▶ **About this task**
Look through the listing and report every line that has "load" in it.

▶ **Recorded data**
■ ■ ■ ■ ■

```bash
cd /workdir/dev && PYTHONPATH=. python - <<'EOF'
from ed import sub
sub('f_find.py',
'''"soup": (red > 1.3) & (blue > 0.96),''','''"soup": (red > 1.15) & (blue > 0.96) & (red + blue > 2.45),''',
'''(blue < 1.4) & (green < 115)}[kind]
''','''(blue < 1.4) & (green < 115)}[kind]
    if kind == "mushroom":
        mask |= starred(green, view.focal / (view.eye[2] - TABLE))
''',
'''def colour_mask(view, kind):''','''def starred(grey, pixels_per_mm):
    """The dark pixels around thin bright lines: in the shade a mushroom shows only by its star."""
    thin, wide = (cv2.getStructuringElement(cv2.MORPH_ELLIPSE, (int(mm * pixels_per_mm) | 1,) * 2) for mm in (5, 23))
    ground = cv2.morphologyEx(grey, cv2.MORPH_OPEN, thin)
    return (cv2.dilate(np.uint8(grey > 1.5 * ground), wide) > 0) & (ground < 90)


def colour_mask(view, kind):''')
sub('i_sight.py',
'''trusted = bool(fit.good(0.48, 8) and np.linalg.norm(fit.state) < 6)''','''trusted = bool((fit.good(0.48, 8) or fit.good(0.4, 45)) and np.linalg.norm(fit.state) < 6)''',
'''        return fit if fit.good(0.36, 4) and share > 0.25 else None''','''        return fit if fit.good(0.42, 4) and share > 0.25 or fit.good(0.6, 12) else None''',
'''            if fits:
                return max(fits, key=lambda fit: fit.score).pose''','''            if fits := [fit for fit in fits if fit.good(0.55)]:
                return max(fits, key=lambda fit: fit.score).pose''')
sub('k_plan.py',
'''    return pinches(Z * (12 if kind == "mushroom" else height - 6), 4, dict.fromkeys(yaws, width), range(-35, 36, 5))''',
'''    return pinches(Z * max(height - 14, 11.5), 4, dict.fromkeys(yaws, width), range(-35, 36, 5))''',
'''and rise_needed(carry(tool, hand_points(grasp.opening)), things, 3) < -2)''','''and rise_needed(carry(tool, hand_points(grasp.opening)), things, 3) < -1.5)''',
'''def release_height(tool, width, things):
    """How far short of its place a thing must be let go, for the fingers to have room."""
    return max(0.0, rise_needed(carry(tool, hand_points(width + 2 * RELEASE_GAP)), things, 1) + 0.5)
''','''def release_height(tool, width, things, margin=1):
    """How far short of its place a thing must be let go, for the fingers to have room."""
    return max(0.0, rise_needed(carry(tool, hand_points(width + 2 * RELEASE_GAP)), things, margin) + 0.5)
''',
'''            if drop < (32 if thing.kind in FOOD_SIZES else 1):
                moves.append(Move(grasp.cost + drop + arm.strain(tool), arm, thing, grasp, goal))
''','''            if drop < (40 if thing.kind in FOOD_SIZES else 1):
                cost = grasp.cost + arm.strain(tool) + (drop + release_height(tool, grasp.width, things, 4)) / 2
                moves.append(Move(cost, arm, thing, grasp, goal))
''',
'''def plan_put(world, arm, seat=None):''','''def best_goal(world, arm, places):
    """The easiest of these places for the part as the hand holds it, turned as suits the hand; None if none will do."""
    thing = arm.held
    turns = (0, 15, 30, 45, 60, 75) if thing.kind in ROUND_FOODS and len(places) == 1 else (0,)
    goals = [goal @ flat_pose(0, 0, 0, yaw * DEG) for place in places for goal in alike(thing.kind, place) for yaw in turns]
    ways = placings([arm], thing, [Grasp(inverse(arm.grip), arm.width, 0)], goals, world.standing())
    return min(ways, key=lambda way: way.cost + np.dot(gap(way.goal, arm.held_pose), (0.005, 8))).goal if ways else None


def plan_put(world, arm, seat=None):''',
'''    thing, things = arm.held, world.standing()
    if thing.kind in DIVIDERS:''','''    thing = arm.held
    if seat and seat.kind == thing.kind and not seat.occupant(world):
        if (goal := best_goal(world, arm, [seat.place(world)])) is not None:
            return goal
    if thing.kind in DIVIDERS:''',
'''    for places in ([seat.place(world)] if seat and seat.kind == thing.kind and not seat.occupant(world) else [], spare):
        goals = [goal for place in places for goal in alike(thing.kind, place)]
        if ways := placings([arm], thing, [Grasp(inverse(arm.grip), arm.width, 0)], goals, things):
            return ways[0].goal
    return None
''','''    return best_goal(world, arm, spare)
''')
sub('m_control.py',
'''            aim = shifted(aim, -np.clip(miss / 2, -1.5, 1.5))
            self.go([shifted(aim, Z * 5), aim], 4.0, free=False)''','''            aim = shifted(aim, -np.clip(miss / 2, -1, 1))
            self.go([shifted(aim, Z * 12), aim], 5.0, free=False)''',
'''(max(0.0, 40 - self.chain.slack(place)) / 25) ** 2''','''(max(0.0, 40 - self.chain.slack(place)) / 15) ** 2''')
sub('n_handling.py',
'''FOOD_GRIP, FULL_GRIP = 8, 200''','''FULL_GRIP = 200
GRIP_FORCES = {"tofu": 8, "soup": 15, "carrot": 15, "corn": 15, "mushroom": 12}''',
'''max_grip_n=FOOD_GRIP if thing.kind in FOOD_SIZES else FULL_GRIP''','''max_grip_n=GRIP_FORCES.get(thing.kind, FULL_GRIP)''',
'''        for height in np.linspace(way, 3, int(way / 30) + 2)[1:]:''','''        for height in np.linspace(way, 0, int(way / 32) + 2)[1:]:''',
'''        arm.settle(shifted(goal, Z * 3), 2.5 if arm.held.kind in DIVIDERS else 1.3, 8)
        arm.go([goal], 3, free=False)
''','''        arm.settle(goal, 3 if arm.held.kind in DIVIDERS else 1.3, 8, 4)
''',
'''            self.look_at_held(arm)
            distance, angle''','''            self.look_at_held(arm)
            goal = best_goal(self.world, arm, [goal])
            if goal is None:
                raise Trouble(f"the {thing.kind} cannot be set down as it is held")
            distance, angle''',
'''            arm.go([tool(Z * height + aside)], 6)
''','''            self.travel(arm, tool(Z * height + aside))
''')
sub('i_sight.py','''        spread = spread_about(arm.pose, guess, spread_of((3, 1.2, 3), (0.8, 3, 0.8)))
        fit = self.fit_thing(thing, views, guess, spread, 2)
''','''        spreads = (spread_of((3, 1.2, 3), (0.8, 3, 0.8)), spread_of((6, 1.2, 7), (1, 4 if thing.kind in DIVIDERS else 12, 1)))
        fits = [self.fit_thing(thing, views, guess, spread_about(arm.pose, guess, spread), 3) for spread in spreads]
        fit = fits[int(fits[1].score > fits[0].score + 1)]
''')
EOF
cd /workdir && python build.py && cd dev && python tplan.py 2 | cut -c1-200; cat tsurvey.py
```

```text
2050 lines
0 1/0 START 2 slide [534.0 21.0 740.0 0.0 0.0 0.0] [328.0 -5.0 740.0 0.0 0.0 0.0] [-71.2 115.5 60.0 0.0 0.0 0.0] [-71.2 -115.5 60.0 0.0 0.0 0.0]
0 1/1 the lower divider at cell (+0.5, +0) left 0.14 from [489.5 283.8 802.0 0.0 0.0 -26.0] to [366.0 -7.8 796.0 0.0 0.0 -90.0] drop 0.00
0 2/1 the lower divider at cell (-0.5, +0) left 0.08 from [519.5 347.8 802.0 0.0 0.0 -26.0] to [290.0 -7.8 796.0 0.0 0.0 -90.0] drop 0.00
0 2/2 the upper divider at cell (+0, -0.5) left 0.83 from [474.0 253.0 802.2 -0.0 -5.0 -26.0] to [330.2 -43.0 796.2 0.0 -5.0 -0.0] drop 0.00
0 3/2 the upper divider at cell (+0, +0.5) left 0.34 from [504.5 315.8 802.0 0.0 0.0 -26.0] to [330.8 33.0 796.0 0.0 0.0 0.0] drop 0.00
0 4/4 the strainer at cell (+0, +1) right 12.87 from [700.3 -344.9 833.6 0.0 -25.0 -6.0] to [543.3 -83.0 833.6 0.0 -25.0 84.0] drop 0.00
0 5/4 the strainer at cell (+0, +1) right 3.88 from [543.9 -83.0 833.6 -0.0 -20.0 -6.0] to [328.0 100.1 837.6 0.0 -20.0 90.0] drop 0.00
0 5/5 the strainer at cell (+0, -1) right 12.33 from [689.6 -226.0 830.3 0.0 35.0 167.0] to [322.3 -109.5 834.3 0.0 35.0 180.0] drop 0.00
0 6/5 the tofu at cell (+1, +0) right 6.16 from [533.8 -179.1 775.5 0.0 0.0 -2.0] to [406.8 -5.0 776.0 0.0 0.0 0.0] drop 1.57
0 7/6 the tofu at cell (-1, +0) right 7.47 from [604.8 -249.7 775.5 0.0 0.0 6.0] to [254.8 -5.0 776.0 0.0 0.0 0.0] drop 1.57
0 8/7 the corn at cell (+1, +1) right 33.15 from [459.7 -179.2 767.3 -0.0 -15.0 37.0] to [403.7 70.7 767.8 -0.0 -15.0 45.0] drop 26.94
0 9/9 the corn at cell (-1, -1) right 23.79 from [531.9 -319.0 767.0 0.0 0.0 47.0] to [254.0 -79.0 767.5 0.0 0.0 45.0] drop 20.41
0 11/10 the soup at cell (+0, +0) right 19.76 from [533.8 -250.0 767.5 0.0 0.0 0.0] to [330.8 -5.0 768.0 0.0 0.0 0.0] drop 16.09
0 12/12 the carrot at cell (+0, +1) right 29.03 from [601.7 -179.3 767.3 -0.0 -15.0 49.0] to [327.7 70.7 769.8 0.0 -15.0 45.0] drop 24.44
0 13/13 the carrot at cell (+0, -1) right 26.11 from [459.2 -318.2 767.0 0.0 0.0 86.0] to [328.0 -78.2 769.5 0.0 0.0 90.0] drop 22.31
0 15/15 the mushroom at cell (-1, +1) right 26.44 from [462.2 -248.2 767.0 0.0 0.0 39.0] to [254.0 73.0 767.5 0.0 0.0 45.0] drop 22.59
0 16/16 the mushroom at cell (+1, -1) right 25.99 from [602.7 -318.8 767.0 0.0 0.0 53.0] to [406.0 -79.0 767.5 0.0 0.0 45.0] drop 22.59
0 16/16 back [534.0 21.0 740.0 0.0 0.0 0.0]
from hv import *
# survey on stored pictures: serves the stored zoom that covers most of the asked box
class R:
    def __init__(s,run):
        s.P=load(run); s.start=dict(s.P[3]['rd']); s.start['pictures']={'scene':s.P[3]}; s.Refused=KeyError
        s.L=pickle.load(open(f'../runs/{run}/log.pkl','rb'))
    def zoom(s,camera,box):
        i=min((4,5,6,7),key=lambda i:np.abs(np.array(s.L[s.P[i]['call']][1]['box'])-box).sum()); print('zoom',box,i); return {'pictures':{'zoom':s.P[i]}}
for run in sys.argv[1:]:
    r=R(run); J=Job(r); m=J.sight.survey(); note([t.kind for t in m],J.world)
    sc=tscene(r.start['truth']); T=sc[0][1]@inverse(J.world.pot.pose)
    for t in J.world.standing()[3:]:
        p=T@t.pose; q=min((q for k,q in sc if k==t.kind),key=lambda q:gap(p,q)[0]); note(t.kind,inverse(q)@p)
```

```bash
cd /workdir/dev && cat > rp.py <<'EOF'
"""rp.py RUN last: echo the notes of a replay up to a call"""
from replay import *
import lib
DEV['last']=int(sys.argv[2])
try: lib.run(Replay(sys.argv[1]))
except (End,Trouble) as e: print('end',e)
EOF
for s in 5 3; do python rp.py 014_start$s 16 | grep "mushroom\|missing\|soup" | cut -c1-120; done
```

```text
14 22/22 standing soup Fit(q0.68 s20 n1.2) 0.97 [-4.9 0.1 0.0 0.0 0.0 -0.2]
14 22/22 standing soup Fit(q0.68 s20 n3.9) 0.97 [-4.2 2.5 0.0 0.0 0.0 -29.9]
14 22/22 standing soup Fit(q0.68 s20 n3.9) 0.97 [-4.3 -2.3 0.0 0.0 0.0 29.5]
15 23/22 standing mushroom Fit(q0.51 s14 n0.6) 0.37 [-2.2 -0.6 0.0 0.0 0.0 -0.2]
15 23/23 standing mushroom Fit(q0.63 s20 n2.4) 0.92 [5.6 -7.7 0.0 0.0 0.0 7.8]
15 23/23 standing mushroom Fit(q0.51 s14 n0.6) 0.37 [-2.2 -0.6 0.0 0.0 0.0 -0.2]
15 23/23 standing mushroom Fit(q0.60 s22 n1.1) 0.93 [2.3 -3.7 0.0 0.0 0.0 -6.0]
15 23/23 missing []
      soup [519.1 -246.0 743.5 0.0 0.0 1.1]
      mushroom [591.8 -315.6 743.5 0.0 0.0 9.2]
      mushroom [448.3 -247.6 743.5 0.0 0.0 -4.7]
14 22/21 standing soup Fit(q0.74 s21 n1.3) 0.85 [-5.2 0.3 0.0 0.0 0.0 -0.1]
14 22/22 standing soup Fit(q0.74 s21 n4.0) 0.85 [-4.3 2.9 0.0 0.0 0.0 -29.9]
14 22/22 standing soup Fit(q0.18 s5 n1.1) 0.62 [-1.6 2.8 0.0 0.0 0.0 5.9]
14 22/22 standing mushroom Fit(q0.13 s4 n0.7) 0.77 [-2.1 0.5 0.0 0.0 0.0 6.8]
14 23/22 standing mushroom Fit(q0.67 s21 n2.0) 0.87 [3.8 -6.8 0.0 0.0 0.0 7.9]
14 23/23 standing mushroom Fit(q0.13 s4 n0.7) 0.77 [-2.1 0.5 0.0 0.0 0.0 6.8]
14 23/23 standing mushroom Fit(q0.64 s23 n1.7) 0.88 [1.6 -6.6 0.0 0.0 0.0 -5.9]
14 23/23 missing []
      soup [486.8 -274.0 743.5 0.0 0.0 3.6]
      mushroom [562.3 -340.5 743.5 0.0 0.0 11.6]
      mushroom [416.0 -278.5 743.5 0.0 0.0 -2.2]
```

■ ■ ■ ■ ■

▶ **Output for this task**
        s.P=load(run); s.start=dict(s.P[3]['rd']); s.start['pictures']={'scene':s.P[3]}; s.Refused=KeyError
        s.L=pickle.load(open(f'../runs/{run}/log.pkl','rb'))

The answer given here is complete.